The Trislander (Britten-Norman Trislander)


The three engined Trislander takes its inspiration from the configurations of trijets such as the L-1011 and DC-10 in its answer to the need for more power for a stretched version of the Islander (described separately).

Britten-Norman research showed that there existed sufficient market demand to warrant the development of a stretched Islander, and the company concluded that any stretched version would need to offer a 50% increase in internal capacity. The company's novel approach to the need for more power was to add a third engine, rather than two engines of increased power output. A nose mounted engine in the fashion of the Ju-52 was considered, but due to the Islander's nose configuration, BrittenNorman settled on mounting the engine on the vertical tail, resulting in the BN-2A Mk.3 Trislander.

The tail mounted engine involved significant modification to the tail and strengthening of the rear fuselage. Other changes over the Islander include a 2.29m (7ft 6in) fuselage stretch forward of the wing, new main landing gear and larger diameter wheels and tyres.

The first Trislander was in fact converted from the second Islander prototype, and it made the type's first flight on September 11 1970. Early production Trislanders were also conversions of Islanders, while subsequent Trislanders were built on the same production line as the Islander. The first production Trislander flew on March 6 1971, certification was granted on May 14, and first deliveries to a customer occurred on June 29 that year.
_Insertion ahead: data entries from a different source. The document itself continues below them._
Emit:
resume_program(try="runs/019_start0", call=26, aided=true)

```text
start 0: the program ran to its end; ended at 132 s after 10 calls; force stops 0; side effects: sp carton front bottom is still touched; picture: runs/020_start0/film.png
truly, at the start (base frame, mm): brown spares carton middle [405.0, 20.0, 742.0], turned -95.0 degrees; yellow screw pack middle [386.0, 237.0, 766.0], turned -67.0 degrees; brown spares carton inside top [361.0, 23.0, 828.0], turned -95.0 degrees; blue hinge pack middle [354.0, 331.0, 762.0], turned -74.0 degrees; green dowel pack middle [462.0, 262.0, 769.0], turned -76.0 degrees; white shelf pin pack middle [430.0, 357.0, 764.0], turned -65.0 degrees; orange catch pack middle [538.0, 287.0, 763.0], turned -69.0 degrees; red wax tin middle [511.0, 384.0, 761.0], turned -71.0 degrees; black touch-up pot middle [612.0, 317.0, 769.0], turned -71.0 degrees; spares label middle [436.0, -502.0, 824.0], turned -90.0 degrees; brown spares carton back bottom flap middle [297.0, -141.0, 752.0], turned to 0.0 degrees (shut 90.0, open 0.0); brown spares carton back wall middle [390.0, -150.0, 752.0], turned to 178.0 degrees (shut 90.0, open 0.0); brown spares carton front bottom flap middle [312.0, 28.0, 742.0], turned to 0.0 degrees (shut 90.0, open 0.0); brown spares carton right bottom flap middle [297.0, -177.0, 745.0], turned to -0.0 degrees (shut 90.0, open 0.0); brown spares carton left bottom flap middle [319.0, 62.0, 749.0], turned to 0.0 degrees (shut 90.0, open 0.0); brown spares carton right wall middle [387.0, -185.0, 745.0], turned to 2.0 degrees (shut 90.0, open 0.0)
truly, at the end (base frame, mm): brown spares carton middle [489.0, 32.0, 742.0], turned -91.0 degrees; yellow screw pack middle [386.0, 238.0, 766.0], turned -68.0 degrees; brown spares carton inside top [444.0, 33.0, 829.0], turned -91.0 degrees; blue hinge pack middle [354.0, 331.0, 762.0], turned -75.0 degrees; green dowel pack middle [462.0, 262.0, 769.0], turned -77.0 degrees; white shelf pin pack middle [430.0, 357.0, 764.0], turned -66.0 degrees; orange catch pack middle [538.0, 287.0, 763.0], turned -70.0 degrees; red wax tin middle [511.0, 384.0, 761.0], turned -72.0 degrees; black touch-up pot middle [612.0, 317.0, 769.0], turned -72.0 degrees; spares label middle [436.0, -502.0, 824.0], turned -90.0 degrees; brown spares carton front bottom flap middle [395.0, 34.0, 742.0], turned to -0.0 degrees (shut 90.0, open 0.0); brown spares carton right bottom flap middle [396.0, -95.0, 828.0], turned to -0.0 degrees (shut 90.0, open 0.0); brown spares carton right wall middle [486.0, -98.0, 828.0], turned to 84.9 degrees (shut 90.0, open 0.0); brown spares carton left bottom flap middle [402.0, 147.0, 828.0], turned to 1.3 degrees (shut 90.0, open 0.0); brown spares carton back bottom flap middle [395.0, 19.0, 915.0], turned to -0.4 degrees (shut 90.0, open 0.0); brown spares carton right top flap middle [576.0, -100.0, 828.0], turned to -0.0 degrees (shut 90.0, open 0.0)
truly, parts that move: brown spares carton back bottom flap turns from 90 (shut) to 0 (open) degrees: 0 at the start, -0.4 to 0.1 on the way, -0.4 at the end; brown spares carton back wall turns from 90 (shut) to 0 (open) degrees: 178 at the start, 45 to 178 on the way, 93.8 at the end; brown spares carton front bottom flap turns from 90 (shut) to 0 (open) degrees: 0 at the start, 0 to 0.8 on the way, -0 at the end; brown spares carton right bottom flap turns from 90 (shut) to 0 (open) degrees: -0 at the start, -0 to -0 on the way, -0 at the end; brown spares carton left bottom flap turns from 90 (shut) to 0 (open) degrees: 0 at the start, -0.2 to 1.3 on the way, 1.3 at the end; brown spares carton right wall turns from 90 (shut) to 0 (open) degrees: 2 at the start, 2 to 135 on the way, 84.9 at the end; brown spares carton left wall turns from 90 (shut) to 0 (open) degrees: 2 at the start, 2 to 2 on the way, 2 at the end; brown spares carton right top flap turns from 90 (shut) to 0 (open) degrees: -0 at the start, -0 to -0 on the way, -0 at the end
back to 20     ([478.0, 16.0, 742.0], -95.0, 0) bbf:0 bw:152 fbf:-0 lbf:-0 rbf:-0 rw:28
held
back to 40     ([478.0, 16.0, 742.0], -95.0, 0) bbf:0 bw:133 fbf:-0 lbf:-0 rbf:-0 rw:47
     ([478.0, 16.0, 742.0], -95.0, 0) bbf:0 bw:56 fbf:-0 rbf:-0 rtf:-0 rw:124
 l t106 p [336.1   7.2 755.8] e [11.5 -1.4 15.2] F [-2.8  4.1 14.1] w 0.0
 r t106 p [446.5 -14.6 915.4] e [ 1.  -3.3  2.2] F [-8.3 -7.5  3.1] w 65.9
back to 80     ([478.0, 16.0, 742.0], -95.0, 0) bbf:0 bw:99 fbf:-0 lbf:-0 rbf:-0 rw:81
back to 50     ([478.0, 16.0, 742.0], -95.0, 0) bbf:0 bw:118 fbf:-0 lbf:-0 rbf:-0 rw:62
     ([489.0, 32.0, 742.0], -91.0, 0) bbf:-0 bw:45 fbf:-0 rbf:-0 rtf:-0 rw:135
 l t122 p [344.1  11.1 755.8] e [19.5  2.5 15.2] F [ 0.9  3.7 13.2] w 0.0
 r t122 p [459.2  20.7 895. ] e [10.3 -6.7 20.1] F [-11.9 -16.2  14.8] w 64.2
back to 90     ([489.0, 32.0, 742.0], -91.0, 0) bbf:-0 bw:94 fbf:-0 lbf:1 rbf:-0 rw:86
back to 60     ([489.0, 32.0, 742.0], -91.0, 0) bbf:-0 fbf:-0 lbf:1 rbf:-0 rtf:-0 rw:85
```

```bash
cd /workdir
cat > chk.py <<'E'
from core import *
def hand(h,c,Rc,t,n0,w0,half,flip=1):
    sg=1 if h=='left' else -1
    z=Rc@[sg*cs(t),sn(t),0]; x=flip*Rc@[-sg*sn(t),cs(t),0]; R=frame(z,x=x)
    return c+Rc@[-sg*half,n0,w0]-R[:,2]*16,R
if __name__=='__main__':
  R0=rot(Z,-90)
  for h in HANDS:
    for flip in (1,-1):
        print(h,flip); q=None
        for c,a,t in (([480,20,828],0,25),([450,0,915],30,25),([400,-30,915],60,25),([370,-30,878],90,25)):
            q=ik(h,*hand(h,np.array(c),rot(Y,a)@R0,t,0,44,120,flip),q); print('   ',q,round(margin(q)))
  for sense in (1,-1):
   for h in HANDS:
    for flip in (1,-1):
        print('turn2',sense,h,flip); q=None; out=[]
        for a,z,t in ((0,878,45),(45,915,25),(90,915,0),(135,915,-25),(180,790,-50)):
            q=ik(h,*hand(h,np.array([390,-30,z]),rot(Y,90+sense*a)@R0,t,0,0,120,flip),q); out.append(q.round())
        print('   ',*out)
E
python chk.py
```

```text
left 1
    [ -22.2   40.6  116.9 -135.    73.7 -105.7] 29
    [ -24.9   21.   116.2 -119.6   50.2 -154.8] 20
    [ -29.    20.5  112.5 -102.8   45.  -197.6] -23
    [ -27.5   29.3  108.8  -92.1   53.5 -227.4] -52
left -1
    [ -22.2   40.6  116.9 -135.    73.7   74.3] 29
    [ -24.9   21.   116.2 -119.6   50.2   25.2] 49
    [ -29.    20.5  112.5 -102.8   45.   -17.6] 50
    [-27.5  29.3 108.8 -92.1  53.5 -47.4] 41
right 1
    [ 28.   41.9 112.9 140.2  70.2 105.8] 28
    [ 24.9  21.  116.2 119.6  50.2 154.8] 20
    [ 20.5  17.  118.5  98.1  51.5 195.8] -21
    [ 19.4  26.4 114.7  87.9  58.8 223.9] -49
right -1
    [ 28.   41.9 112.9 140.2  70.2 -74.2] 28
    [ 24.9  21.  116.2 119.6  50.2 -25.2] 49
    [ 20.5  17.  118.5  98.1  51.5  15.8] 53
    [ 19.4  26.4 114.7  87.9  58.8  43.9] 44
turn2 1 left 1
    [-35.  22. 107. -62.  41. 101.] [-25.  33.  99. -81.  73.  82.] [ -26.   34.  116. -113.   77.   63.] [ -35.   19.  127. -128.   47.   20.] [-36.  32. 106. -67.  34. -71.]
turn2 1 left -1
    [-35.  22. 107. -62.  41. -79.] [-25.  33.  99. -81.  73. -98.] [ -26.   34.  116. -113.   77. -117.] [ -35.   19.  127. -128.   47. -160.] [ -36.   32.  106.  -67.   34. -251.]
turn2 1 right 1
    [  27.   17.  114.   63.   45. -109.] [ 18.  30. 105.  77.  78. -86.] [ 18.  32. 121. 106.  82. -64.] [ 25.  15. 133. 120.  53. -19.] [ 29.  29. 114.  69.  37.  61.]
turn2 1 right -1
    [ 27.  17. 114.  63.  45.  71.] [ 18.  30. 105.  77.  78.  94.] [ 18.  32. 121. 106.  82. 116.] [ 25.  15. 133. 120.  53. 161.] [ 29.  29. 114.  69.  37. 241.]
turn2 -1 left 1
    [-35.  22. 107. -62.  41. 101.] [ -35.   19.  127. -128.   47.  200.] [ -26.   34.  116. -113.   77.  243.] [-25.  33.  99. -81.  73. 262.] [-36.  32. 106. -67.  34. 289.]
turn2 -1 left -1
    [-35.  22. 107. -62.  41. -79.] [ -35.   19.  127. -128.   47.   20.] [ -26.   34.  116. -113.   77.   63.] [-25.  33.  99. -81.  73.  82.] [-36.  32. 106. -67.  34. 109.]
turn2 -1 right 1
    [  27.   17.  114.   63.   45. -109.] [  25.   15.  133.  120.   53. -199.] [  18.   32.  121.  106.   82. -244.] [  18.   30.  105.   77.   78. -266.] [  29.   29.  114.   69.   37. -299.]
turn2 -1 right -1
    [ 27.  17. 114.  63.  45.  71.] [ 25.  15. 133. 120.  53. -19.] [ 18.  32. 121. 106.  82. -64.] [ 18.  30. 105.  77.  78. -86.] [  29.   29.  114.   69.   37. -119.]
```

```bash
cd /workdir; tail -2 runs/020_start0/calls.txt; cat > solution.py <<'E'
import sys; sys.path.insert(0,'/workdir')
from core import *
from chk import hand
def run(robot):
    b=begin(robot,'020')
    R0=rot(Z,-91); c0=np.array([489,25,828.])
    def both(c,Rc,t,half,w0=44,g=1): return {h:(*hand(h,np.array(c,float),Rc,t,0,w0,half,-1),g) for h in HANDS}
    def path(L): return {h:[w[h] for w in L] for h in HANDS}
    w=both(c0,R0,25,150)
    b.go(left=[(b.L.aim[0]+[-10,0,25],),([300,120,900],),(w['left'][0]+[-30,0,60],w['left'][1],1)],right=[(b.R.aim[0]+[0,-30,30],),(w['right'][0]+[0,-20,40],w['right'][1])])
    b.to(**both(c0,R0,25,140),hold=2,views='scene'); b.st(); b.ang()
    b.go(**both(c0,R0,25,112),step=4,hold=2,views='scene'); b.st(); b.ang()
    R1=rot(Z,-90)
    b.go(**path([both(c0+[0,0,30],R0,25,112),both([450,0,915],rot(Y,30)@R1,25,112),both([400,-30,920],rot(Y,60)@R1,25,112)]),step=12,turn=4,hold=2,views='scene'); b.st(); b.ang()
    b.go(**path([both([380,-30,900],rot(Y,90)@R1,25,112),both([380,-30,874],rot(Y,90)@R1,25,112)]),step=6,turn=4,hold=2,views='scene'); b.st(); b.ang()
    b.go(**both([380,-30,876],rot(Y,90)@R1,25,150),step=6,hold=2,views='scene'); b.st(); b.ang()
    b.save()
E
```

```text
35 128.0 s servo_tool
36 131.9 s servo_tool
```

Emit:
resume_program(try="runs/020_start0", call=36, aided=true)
Britten-Norman Trislander production ceased in 1982 after 73 were ordered (by which stage the company had been acquired by Pilatus). Plans to produce the Trislander in the USA as the TriCommutair by the International Aviation Corporation, and in Australia never came to fruition. However one of 12 kits built for the TriCommutair project was assembled in Guernsey in the UK and flew in March 1996.

Design and development

Designed by John Britten and Desmond Roman, the Trislander is a further development of Britten-Norman's better-known Islander aircraft in order to give it a larger carrying capacity. In comparison with the Islander, the Trislander has a stretched fuselage, strengthened, fixed tricycle landing gear and a third engine on the fuselage centre line atop the fin.

The prototype of the Trislander, which was constructed from the original second Islander prototype, first flew on 11 September 1970. Initial production ceased in 1982 after 73 were ordered. As of January 2008, Britten-Norman was preparing a second production run of the Trislander.

The Trislander has exceptional low speed handling characteristics, extended endurance, increased payload, low noise signature and economical operating costs. Capable of taking off from a 450 metre long landing strip, the Trislander can readily operate from unprepared surfaces.


BN-2A Mk III-1
First production version, with short nose.
BN-2A Mk III-2
Lengthened nose and higher operating weight.
BN-2A Mk III-3
Variant certified for operation in the United States. Fitted with 3 blade propellers on the front two engines.
BN-2A Mk III-4
III-2 fitted with 350lb rocket-assisted takeoff equipment.
Trislander M
Proposed military version, not built.


General characteristics

  • Crew: 1 (2 with co-pilot)
  • Capacity: 17 passengers (16 if co-pilot)
  • Length: 49 ft 3 in (15.01 m)
  • Wingspan: 53 ft 0 in (16.15 m)
  • Height: 14 ft 2 in (4.32 m)
  • Wing area: 337 ft² (31.31 m²)
  • Empty weight: 5,843 lb (2,650 kg)
  • Gross weight: 10,000 lb (4,536 kg)
  • Powerplant: 3 × Avco Lycoming 0-540-E4C5 horizontally-opposed piston engine, 260 hp (194 kW) each


  • Maximum speed: 167 mph (267 km/h)
  • Range: 1,000 miles (1,609 km)
  • Service ceiling: 13,150 ft (4,010 m)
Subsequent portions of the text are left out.